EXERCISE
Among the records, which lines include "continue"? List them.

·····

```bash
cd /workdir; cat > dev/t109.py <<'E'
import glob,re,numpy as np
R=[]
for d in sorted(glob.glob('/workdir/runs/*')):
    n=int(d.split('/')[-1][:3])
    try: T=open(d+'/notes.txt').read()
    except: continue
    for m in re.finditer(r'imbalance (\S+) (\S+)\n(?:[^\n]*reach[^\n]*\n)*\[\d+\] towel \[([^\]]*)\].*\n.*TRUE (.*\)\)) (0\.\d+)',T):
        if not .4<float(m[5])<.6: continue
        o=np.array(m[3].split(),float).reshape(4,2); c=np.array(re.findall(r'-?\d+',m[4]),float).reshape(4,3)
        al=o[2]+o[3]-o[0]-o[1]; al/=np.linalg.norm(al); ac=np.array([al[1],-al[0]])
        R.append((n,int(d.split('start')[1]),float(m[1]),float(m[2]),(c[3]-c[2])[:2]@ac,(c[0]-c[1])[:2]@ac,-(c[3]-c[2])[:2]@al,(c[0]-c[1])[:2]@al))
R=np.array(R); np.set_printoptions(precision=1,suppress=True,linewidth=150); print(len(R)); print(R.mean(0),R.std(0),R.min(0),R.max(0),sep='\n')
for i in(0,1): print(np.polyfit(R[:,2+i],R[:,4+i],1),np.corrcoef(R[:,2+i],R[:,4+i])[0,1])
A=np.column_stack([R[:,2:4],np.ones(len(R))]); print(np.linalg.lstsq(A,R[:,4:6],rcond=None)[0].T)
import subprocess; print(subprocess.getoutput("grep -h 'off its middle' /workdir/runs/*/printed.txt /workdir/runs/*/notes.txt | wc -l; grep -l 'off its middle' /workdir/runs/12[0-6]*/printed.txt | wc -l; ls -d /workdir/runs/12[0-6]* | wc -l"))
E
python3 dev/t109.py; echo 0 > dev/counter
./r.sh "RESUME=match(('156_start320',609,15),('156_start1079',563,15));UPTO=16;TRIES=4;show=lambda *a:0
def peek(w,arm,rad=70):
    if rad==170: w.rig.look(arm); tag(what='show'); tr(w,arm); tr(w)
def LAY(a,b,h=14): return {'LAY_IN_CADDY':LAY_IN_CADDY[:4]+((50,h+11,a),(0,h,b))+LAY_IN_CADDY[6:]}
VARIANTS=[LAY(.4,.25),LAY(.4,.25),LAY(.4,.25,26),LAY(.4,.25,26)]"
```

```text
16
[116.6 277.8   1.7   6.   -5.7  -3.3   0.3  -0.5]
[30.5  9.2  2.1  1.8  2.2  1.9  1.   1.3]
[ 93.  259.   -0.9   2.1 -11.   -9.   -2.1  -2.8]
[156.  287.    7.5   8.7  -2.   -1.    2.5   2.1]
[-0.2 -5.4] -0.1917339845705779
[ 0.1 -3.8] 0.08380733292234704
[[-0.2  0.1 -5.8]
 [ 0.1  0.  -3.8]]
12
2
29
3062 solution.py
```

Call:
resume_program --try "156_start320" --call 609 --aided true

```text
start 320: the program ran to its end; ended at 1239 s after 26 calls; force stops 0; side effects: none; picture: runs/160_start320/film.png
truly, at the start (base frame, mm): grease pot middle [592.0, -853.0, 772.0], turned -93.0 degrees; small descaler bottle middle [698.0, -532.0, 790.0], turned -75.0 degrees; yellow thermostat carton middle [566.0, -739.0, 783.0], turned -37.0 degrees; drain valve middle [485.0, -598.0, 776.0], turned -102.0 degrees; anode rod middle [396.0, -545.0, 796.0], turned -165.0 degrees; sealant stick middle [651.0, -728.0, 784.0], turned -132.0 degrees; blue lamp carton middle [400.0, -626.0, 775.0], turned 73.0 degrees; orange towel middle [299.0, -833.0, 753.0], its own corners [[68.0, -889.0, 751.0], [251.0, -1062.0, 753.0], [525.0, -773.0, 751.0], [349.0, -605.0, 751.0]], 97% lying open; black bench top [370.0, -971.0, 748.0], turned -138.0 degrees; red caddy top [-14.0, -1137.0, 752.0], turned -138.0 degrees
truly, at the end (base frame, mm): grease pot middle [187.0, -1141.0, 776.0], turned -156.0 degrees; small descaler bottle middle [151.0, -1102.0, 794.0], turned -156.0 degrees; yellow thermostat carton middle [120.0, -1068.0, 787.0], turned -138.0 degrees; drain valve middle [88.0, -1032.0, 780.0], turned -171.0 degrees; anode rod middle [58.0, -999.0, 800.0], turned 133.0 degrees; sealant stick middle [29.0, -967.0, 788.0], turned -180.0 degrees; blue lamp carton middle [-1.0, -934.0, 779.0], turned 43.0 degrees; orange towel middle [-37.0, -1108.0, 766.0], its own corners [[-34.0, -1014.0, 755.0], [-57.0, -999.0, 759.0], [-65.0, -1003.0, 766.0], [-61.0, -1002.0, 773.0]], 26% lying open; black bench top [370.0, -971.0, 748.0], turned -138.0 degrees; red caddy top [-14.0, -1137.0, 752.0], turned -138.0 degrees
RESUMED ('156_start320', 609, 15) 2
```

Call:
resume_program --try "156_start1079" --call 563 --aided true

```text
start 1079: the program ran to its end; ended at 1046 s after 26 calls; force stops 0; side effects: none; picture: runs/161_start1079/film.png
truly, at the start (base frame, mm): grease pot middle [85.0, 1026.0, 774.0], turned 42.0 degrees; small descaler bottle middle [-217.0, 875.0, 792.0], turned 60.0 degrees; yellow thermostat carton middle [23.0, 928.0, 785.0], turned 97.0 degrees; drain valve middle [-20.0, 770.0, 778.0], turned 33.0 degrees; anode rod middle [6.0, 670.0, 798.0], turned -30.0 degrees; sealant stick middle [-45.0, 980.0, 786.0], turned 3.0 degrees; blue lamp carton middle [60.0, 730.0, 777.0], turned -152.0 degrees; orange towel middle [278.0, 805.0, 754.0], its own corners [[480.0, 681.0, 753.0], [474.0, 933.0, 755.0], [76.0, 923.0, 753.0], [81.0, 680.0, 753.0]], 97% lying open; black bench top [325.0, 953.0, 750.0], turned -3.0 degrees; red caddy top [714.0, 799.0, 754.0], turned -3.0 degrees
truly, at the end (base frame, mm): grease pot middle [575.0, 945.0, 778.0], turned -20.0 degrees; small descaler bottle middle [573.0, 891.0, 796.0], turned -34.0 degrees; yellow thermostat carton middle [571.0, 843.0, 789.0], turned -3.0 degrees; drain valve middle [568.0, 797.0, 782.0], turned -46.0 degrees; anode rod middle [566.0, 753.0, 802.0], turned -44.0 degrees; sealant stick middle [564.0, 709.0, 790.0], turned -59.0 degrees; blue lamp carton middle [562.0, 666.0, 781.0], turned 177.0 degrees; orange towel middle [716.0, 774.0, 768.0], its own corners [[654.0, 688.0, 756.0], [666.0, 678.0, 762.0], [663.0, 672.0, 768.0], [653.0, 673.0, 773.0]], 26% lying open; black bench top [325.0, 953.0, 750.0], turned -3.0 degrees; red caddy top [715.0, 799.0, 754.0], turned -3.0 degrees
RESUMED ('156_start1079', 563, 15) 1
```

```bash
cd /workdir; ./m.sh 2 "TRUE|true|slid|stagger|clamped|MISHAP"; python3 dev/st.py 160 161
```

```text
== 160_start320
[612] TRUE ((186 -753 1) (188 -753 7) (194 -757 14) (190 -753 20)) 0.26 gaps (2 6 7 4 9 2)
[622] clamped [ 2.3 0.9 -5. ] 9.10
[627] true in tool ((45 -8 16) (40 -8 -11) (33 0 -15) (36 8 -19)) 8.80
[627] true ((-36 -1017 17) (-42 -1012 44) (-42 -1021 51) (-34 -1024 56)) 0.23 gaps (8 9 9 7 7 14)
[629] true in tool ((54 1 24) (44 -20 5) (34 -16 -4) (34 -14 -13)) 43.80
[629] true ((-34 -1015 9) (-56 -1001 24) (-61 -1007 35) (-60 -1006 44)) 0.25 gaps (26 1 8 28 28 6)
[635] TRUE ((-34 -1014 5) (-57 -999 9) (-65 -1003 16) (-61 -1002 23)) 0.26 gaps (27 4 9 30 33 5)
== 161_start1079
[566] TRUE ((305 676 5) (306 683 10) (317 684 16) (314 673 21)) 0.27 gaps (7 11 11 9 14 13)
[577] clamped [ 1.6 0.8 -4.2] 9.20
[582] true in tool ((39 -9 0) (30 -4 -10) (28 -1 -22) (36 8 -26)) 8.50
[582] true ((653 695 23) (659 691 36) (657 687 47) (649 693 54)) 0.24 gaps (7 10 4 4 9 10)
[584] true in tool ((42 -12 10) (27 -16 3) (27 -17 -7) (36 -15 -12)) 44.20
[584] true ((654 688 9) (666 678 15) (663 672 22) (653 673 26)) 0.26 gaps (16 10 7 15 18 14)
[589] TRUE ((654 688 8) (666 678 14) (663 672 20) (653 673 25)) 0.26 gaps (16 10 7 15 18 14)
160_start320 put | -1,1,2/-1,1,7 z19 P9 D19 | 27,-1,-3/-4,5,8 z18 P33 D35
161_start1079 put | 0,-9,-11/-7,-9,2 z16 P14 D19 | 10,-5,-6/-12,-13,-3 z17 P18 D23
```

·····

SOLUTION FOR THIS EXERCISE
    except: continue
        if not .4<float(m[5])<.6: continue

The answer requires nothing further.